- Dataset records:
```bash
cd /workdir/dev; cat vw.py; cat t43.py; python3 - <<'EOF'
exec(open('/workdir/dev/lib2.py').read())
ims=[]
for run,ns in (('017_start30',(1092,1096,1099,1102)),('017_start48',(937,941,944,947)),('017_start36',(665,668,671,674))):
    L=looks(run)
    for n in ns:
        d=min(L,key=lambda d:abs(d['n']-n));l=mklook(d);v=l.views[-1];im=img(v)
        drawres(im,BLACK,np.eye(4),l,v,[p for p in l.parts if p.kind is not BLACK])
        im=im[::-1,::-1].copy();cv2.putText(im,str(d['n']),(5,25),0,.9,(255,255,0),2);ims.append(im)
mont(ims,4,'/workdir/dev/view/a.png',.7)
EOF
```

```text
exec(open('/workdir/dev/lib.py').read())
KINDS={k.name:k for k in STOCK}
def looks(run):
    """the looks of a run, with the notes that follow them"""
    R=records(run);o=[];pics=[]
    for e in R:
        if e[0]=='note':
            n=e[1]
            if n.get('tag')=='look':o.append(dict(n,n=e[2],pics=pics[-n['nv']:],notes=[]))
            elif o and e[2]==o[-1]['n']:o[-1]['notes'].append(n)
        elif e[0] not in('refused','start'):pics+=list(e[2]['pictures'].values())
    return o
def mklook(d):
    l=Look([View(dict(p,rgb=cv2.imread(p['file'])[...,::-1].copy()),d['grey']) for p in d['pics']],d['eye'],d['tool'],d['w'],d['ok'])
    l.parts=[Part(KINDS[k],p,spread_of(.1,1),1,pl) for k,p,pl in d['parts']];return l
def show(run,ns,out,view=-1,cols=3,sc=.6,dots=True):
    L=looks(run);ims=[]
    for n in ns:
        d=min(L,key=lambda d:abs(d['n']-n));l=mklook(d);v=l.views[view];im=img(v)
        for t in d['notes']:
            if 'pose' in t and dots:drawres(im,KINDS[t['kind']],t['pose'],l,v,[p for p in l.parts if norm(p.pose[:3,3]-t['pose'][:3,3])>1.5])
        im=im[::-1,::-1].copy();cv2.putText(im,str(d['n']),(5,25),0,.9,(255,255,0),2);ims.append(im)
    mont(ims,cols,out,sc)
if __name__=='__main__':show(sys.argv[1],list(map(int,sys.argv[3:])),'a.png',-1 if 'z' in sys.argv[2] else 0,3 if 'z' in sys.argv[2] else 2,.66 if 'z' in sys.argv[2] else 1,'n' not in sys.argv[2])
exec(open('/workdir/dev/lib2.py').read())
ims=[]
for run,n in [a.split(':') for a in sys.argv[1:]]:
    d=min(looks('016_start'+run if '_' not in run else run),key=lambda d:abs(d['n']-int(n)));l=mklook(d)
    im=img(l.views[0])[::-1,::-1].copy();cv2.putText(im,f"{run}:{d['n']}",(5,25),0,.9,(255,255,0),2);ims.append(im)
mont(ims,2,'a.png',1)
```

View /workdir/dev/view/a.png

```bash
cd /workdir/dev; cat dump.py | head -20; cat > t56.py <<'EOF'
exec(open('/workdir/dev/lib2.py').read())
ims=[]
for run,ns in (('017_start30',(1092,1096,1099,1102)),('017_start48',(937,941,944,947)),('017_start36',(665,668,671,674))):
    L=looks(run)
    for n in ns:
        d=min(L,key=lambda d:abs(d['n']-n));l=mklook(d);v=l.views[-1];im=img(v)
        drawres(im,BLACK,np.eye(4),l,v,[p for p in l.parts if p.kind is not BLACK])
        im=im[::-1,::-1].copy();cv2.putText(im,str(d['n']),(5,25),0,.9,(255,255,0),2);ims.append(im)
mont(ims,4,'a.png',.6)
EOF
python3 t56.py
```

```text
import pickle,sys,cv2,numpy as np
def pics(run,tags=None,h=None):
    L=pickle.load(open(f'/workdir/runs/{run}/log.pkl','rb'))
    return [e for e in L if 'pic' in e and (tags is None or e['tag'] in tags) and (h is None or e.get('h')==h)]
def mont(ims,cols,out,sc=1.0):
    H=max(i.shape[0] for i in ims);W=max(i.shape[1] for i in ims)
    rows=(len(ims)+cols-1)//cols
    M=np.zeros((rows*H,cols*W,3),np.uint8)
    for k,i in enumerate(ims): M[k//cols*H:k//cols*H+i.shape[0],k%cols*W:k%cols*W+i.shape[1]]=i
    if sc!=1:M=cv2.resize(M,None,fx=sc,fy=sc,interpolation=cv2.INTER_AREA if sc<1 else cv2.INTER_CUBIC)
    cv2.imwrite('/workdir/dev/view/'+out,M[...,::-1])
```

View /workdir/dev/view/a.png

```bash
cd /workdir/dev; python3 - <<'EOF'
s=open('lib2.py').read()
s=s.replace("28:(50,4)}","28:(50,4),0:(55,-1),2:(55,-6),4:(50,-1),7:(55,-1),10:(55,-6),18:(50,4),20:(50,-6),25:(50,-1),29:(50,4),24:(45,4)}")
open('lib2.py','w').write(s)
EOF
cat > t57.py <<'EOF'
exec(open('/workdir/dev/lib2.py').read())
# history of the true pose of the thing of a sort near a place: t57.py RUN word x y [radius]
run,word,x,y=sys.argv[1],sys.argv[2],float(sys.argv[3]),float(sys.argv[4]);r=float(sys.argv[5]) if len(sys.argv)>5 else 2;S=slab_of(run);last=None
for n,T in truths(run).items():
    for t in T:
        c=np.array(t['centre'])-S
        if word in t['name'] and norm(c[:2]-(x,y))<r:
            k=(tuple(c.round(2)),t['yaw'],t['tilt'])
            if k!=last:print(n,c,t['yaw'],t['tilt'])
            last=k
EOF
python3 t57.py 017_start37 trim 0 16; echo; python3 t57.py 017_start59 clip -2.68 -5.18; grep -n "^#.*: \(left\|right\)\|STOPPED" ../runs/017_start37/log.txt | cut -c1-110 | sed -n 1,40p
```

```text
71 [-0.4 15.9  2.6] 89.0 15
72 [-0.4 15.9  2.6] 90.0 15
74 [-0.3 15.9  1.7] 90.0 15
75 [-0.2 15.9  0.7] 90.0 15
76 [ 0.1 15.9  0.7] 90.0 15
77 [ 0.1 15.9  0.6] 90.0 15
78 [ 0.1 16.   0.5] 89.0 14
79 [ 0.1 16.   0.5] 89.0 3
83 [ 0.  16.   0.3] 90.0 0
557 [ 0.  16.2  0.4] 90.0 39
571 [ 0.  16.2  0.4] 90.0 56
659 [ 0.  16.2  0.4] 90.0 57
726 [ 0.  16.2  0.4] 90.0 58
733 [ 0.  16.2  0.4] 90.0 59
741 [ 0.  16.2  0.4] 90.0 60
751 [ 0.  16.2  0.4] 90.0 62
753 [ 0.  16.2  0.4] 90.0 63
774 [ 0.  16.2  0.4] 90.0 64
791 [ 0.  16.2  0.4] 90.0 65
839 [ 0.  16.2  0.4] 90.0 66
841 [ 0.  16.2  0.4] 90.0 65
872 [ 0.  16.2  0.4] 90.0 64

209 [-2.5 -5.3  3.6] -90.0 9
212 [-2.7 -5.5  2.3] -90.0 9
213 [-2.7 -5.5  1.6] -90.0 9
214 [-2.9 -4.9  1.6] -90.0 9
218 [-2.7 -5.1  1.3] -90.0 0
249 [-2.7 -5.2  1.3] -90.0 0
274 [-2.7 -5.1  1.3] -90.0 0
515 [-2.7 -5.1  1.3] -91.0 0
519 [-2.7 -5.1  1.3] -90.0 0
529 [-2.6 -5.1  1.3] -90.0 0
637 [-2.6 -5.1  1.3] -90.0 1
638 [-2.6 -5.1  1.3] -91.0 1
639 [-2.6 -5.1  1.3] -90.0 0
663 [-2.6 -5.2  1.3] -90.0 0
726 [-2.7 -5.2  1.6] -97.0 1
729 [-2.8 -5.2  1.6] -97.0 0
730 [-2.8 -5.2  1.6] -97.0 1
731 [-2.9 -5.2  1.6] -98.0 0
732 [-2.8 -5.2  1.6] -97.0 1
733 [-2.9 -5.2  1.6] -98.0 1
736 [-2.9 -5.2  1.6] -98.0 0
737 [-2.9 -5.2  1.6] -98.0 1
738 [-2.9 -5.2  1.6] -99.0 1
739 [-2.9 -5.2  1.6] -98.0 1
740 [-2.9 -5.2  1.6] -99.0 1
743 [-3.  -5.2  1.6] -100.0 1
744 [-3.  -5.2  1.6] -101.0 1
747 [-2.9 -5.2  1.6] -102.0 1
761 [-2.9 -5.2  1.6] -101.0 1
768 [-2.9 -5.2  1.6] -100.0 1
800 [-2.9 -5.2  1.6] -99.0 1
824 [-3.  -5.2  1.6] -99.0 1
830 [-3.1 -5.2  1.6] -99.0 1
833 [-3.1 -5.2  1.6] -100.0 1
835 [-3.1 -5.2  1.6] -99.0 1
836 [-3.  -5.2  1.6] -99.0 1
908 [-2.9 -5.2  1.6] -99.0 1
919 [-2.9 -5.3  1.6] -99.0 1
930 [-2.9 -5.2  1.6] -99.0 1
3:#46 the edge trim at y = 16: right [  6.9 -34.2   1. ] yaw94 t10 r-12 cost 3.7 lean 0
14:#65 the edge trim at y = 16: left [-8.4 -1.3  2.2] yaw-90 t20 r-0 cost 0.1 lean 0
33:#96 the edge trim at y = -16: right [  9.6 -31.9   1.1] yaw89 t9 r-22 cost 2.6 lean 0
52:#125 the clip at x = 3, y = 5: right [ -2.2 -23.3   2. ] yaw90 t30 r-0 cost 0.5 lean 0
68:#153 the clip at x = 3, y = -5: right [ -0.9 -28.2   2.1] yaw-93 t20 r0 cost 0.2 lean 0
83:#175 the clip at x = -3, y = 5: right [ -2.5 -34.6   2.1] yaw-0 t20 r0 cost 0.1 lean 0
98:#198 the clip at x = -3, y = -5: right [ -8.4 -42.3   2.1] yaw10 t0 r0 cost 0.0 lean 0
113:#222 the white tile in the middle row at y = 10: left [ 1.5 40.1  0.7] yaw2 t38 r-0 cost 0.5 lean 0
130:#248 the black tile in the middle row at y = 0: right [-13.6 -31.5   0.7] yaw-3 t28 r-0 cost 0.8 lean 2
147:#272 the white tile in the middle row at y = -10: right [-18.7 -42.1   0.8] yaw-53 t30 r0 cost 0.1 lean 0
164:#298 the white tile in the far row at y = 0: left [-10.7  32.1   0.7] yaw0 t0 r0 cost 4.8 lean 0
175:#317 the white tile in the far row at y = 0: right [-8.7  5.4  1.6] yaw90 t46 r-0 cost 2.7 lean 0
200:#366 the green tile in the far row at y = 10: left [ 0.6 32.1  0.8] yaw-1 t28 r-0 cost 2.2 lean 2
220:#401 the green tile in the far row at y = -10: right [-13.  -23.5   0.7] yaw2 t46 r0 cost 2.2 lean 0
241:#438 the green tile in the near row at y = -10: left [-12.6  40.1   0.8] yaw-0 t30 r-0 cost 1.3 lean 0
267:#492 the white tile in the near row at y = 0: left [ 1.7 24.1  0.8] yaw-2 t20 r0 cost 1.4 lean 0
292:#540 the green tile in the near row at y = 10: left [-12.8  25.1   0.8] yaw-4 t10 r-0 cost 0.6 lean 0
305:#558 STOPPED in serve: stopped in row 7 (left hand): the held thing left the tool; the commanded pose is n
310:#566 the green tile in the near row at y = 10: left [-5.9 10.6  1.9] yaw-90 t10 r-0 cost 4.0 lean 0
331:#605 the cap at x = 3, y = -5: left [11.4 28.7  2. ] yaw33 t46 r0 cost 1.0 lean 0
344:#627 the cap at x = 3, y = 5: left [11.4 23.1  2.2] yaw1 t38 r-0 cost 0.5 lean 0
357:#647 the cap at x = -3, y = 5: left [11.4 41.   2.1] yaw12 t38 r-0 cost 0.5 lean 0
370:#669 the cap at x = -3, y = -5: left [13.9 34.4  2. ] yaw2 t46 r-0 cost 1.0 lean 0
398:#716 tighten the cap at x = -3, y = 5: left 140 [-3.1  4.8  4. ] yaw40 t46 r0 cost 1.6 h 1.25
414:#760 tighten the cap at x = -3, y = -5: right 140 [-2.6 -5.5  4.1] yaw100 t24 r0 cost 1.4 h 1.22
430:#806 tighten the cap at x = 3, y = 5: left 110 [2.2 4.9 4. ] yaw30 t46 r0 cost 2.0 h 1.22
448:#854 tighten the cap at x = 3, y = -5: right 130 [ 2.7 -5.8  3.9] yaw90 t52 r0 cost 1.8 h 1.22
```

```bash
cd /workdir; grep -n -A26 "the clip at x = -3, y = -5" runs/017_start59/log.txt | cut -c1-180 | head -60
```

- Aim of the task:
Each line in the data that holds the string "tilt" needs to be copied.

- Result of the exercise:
            k=(tuple(c.round(2)),t['yaw'],t['tilt'])
            if k!=last:print(n,c,t['yaw'],t['tilt'])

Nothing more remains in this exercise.